Como hombre en la luna estuve varios días al punto de que el placer solitario más grande que me procuro, casi lo dejo postergado. Y no es el que usted está imaginando, fantasioso lector. No. Yo me regodeo a diario con y en la lectura de la prensa nacional. A veces a buena mañana. Otras, cuando el sol ya ha calentado las montañas, volcanes y colinas del frío Fraijanes. Por ahora vivo al buen tun tun de las circunstancias que decía Ortega y así dejo unas cosas para mañana y otras para hoy. Pero entre estas últimas no puede faltar un gran pocillo de leche con café y dos o tres diarios y revistas —depende del día— que inauguran el ciclo de lectura habitual. Después siguen —como ya le he contado— libros y más libros. Porque yo soy un lector-escritor. Sin la lectura de otros escritores yo no puedo producir lo mío. Para redactar una línea debo leer 10 mil ajenas, cosa que también le ocurría Borges —guardando las distancias, claro está— aunque él con gran dificultad, porque siendo ciego tenía que depender de otros. De su madre y de lectoras a las que enamoraba sabiendo que era impotente. Ciego y alevoso. ¡Lo que hace uno por leer!

Tan entre chamarras y ensoñando me encontraba que comencé a ver con desprecio la lectura de los diarios. Hubo un día en que casi no podía sostenerlos. Se me escapaban entre las débiles extremidades, ya un poco trémulas como las etéreas féminas de Agustín Lara y sus poéticas letras, propuesto para un Premio Nobel (post mortem) igual que a Juan Gabriel, después del plausible triunfo del señor Bob Dylan, tan admirado por los más importantes críticos y escritores guatemaltecos.

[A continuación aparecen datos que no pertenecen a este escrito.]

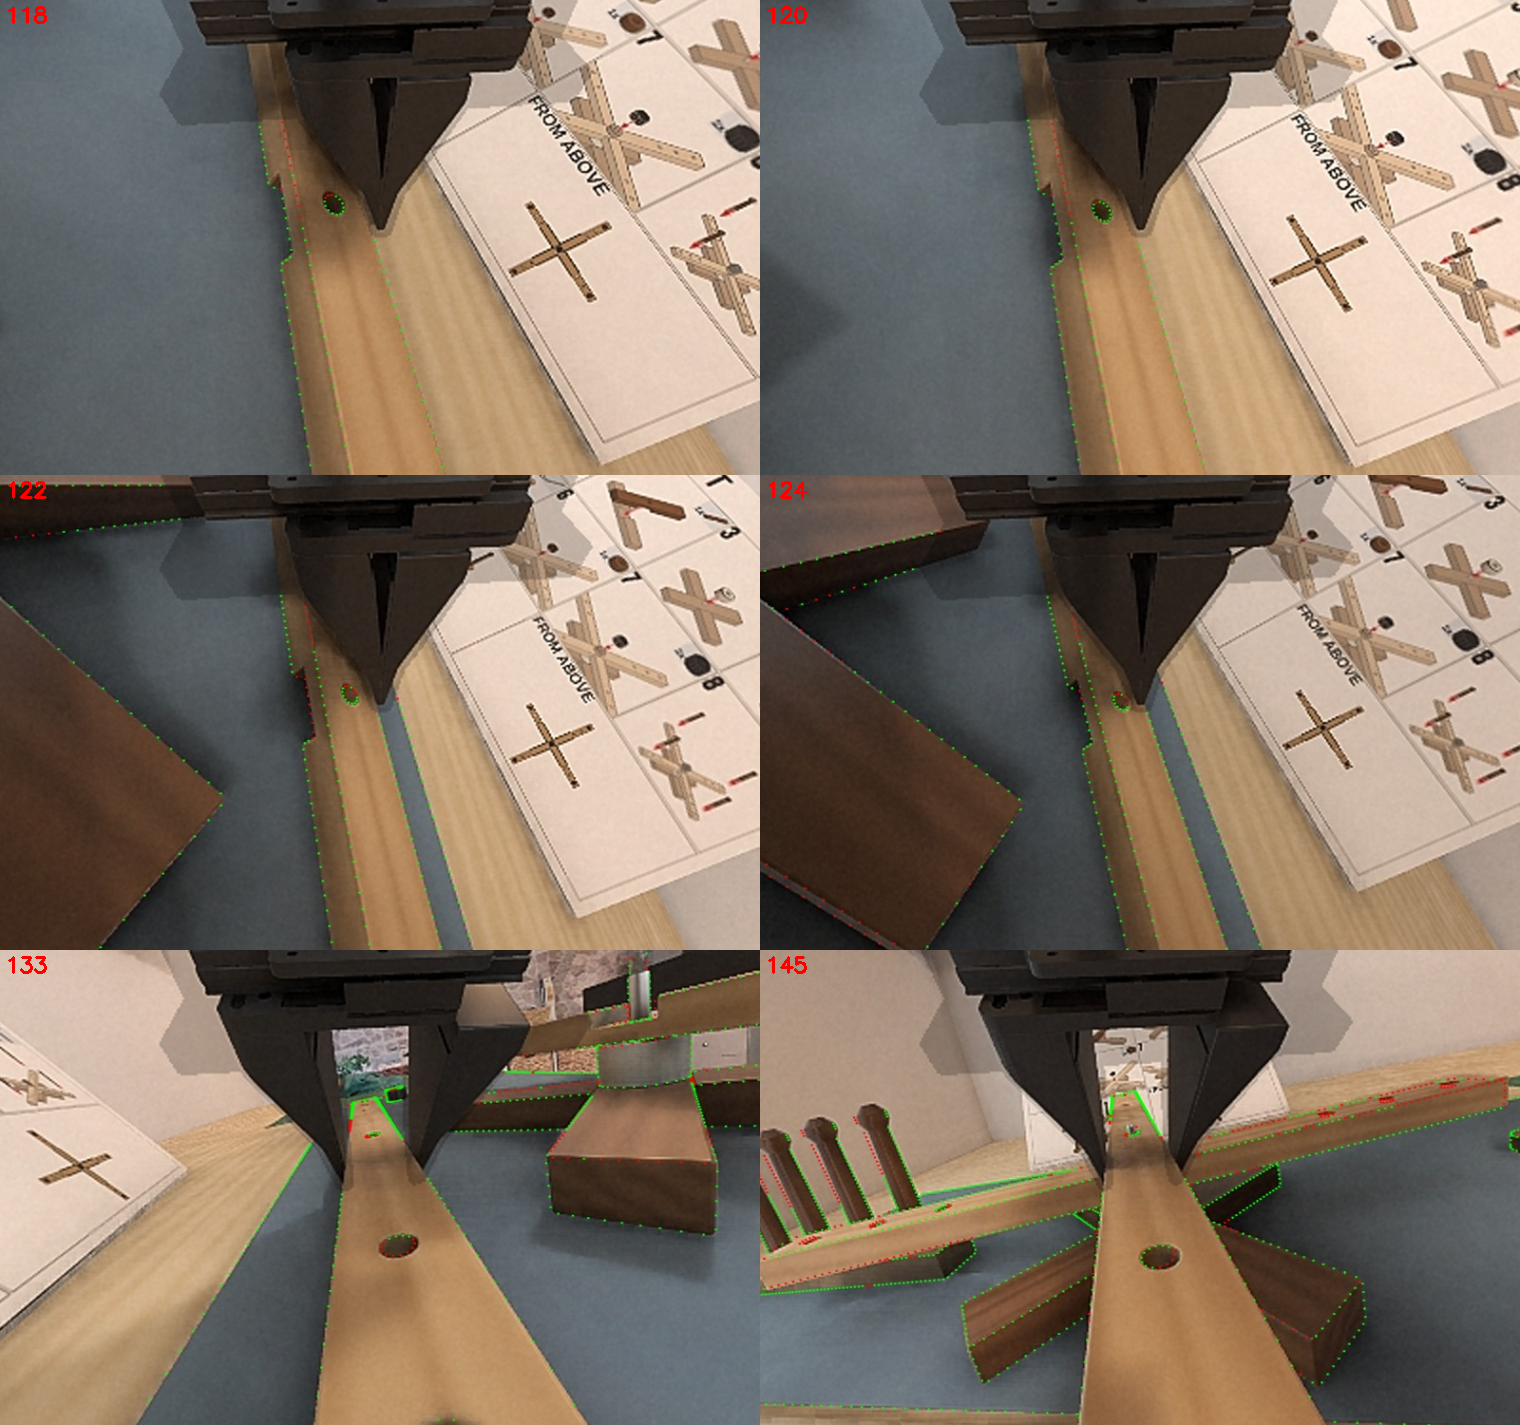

Y ahora no piense, lector, que voy a entrar en un lapso de victimización contándole que he transitado en tal situación: más solo que la una de la tarde, sin un alma caritativa, fraternal o amorosa que me acercara una taza de té a los resecados labios por la fiebre y que por ello me sentí muy desdichado.

Hace 20 años las manos se hubieran multiplicado. A las nuevas generaciones —si es que por un momento dejan el teléfono inteligente o la iluminante tableta—  debo contarles que yo fui un hombre bastante asediado por las señoras. Solteras y casadas y de distintas edades. Pero todo aquel asedio tan encantador se ha esfumado y me he quedado solo entre chamarras.

Todo esto aconteció —para ponerle broche de oro al asunto de la tremenda gripe con pulmonía— durante la semana en que arribé a mis 71 añitos. Y entré, entonces, en psicoanálisis porque no en balde estuve sometido a él —bajo el terrible estudio de varios psicoanalistas— durante la friolera de nueve años.

Estoy seguro de que hace como 30 o 40 años que no me daba gripe y menos del calibre de la que me invadió la semana pasada. Tuve una así hace mucho tiempo mientras pasábamos un diciembre —Navidad y Año  Nuevo— en la que antes llamábamos comúnmente la Ciudad de los Palacios y que hoy todo el mundo alude como el deefe mexicano. ¿Acaso era 1970?, puede ser. Y éramos Luz y yo: dos contra el mundo. Dos rebeldes que no se casaban, no tenían hijos, vivían así nomás y nos llevábamos muchos años de edad entre los dos. Y éramos felices y lo fuimos durante 25 años.

Entre chamarras prosaicas que no entre agitadas costuras españolas, continué el psicoanálisis. Ya es un hábito fatal esto de psicoanalizarme y psicoanalizar. Y pensé, entonces, si esta fiebre y este delirio en que a ratos caí durante la enfermedad, no fue el medio para recordar aquel viaje mexicano que, aunque transido por una munícipe gripe, fue uno de los placeres iniciáticos de mi vida con Luz. Una vida de muchos viajes interiores y exteriores que me permitieron escudriñar las articulaciones más profundas de mi vida y de las de mi compañera. Dos vidas dedicadas a la cátedra, a la investigación y a la creación literaria. Y a viajar por las arterias de cada uno, tan por fuera y tan adentro como las de las pinturas de alguien que conocí en aquel viaje: Frida Kahlo y su Casa Azul.

Mire, lector, lo que produce estar entre chamarras.